До обеда я гулял с Наташей в саду и около хутора, осматривали и критиковали их уютный, прекрасный хутор. Показывала она мне в саду и собственное хозяйство, т. е. цветник. Правда, в нем не было больших редкостей, зато была чистота, какой не найдете и у голландского цветовода. Я с наслаждением смотрел на ее незатейливый цветник.
— Я маме, — говорила она самодовольно, — я маме каждое утро с мая и до октября месяца приношу букет цветов. А барвинок у нас зеленеет до глубокой осени. А с весны так он еще под снегом зеленеть начинает. Я ужасно люблю барвинок.
— Да, барвинок превосходная зелень. А имеете ли вы плющ?
— Нет, не имеем.
— Так я обещаю вам несколько отсадков.
— Благодарю вас.
Я только вслух обещал ей плющ, а втихомолку обещал много разных цветов и даже выписать цветочных семян из Риги, но, не знаю почему, мне не хотелося сказать ей об этом. /119/
После обеда без особенных сборов мы сели в бричку, а Одарку усадили в мою реставрированную телегу и пустилися в путь. К вечеру мы были уже в Переяславе, и мне большого труда стоило залучить моих новых знакомок к себе на хутор. Наконец, они согласились. Они погостили у нас два дни и так подружились с матерью, что расстались со слезами.

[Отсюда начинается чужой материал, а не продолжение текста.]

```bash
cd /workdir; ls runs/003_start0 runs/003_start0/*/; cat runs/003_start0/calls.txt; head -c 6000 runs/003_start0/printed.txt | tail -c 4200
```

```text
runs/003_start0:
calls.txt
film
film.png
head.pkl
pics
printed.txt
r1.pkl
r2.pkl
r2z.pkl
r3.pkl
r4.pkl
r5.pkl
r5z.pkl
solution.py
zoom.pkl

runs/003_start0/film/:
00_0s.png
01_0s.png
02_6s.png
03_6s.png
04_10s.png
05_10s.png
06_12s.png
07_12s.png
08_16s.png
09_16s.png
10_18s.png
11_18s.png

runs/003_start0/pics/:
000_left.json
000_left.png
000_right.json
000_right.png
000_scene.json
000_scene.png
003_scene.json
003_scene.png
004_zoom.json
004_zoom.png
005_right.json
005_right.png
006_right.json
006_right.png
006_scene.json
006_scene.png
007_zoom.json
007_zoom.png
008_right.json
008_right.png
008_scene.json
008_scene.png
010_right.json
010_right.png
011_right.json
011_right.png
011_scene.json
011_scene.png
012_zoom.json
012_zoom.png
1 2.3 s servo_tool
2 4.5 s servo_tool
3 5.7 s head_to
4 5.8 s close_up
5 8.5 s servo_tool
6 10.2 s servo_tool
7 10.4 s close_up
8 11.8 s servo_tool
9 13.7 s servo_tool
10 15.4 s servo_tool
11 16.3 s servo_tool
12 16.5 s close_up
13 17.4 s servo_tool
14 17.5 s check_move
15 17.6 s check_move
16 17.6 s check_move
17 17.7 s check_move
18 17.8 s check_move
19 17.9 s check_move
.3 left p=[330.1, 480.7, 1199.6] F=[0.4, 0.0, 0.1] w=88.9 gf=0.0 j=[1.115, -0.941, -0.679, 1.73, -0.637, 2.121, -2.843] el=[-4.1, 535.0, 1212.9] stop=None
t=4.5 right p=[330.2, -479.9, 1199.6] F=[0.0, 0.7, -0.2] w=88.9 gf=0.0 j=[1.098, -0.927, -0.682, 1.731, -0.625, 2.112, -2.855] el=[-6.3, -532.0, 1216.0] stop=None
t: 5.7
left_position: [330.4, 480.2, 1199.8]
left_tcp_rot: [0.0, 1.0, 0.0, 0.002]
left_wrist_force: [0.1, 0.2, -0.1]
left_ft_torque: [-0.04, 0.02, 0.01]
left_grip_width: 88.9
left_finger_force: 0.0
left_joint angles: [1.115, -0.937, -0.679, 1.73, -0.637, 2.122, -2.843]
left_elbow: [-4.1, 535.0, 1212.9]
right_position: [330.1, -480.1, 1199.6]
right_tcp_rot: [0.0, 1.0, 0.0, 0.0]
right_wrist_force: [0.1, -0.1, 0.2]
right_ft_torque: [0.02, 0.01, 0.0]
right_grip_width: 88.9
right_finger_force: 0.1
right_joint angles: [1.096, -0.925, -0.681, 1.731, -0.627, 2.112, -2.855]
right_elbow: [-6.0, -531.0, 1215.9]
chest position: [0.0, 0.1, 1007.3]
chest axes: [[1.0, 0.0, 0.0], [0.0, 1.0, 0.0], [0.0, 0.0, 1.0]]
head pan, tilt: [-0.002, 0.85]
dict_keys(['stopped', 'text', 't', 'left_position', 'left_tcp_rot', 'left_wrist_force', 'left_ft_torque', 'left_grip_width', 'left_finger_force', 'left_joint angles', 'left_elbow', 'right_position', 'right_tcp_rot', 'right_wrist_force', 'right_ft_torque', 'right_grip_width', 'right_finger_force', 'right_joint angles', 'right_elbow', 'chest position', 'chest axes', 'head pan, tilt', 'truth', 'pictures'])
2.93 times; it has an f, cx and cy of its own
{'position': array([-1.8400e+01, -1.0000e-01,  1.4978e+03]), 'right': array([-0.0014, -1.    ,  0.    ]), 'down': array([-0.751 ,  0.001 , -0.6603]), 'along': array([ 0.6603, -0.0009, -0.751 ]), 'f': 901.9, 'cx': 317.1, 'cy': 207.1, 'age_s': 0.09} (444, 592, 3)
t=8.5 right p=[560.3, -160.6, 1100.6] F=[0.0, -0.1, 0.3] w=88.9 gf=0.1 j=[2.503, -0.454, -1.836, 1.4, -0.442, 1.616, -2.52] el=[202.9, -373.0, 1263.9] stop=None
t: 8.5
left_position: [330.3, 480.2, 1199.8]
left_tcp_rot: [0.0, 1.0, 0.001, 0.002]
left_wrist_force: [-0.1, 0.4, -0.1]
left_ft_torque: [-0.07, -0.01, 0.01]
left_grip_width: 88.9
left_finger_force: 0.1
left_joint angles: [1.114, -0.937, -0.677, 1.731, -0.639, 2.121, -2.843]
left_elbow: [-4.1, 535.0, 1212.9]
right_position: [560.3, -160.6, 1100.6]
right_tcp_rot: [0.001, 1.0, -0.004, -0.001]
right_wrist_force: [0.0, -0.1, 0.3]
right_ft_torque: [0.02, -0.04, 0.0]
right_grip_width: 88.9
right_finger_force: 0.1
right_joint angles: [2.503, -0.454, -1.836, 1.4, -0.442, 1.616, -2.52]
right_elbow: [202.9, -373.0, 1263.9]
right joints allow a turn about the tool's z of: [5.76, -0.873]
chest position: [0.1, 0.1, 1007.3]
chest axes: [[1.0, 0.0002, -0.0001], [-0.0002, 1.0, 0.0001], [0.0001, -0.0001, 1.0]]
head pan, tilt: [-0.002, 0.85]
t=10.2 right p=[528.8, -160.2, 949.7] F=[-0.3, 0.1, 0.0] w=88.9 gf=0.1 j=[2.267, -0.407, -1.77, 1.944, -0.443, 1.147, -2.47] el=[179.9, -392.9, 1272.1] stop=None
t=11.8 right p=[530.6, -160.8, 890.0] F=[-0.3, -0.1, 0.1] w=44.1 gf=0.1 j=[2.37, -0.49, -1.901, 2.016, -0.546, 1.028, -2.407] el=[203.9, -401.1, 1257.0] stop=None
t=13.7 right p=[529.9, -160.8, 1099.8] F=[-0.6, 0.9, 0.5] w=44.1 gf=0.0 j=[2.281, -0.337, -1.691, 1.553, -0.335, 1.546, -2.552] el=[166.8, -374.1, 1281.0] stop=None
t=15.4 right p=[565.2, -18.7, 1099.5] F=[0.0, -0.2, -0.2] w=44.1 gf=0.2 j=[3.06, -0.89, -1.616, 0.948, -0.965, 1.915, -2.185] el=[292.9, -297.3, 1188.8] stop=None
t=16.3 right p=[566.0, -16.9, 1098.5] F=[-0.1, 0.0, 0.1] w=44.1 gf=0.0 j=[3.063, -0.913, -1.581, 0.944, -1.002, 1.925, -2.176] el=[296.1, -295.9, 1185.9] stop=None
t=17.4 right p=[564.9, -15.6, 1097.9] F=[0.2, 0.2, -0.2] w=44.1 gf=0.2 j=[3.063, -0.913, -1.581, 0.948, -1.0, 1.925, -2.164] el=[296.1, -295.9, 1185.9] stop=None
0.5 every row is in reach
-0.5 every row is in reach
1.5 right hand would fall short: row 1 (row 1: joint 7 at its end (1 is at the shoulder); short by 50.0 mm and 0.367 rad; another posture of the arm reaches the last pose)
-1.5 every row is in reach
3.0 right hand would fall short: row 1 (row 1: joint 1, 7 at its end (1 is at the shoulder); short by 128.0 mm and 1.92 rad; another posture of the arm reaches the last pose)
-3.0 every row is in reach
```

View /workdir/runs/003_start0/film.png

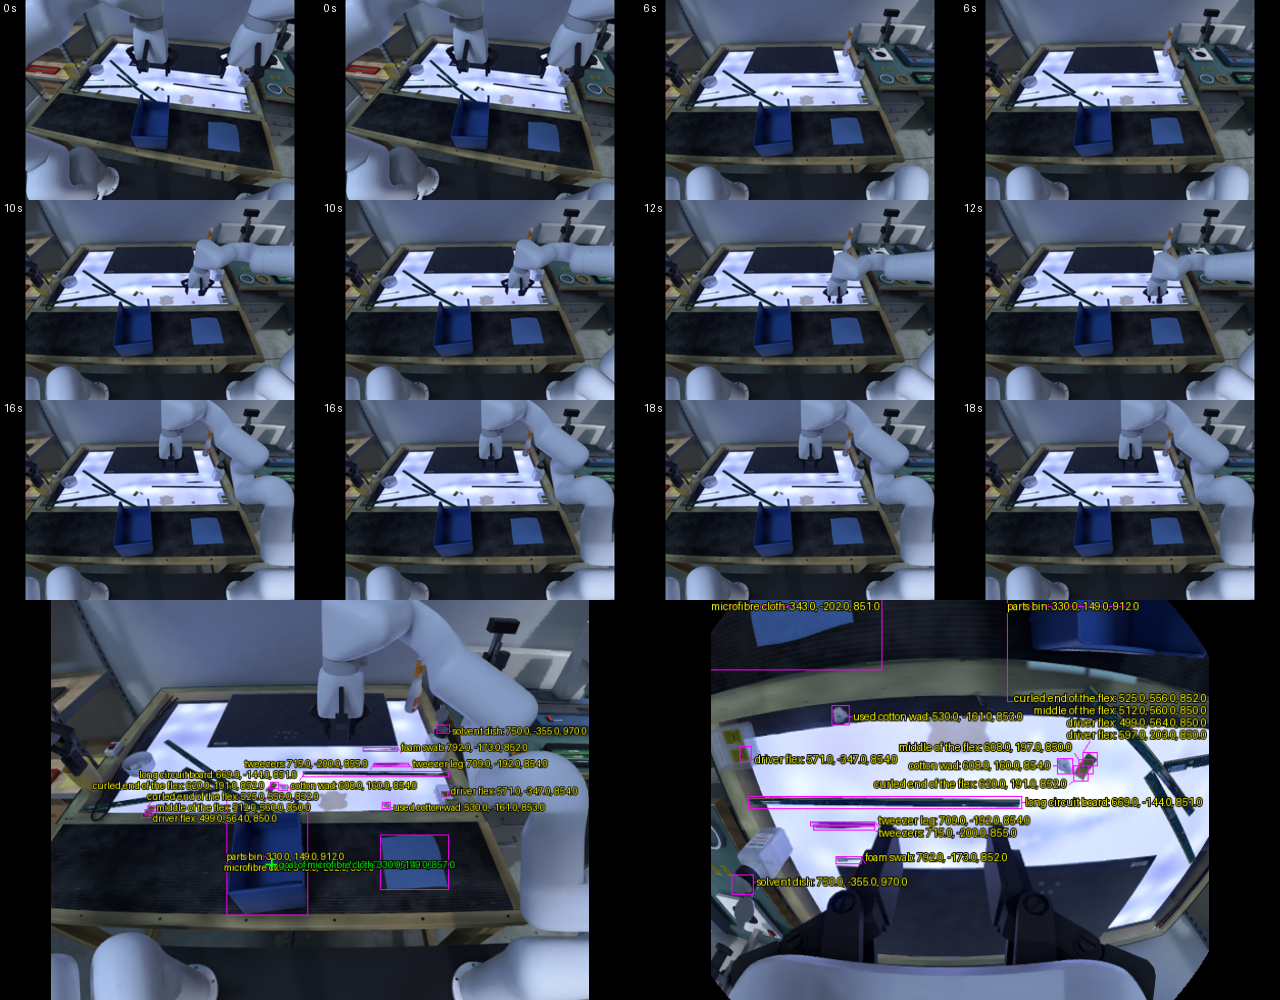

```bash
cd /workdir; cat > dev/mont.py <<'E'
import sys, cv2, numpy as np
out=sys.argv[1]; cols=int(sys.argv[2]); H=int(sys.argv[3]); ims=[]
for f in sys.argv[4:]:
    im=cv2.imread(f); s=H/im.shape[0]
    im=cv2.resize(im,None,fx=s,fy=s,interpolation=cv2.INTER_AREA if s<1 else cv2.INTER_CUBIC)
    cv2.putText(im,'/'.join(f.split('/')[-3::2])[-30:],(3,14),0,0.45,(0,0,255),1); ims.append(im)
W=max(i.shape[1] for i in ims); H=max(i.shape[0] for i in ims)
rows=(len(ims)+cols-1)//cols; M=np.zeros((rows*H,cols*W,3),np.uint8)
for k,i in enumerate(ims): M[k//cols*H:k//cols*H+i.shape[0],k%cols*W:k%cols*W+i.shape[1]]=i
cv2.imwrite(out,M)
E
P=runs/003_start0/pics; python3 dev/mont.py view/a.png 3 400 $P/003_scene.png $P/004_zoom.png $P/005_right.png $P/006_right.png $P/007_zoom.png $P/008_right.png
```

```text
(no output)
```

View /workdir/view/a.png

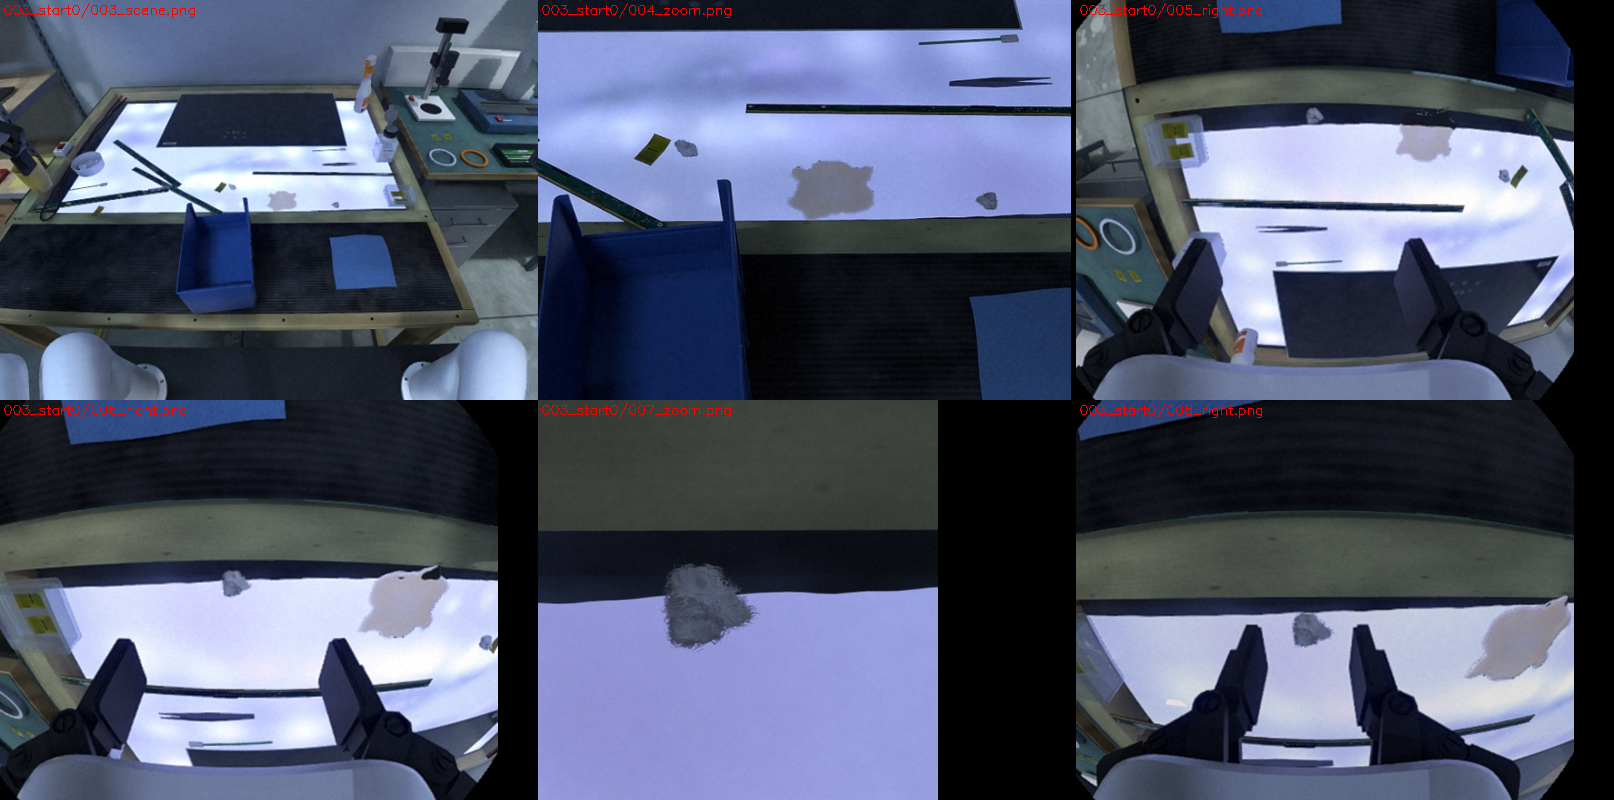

Маменька была в восторге от своих друзей и в продолжение этих двух дней была бы совершенно счастлива, если б не свежее воспоминание о покойном Зосе, которое не дает ей покою ни днем, ни ночью.
Взаимные наши посещения продолжалися без малого год и кончилися тем, что я уже другой месяц в роли жениха и совершенно счастлив. Приезжайте же, благословите мое счастие. А чтобы не откладывать в долгий карман, то соберитесь на скорую руку и приезжайте вместе с маменькой и моим посаженым отцом и другом Степаном Мартыновичем. Приезжайте, незабвенный мой, искренний друже. Многое не пишу вам, собственно потому, чтобы удивить вас прекрасною неожиданностью. До свидания. Ваш почтительный сын и искренний друг С. Сокира».
Сборы в дорогу старого холостяка немногосложны. Ярема мой все устроил, а я только потрудился влезть на нетычанку, и мы в дороге.
Вслед за мною приехала на хутор и Прасковья Тарасовна с своим чичероне Степаном Мартыновичем. К свадьбе было все приготовлено, и мы в первое же воскресенье поехали к заутрене, потом к обедне в церковь Покрова и после обедни скрутили с Божиим благословением наших молодых и задали пир на всю переяславскую Палестину, словом, пир такой, что Степан Мартынович, несмотря на свои лета и сан, ни даже на свой образ, пустился танцевать журавля.
После свадьбы я прожил еще недели две в школе Степана Мартыновича и был свидетелем полного счастия своих названых детей.
Прасковья Тарасовна вполне разделяла мою радость, только иногда, глядя на юную прекрасную подругу своего Савватия, шепотом сквозь слезы повторяла: «Зосю мой! Зосю мой! Сыну мой единый!»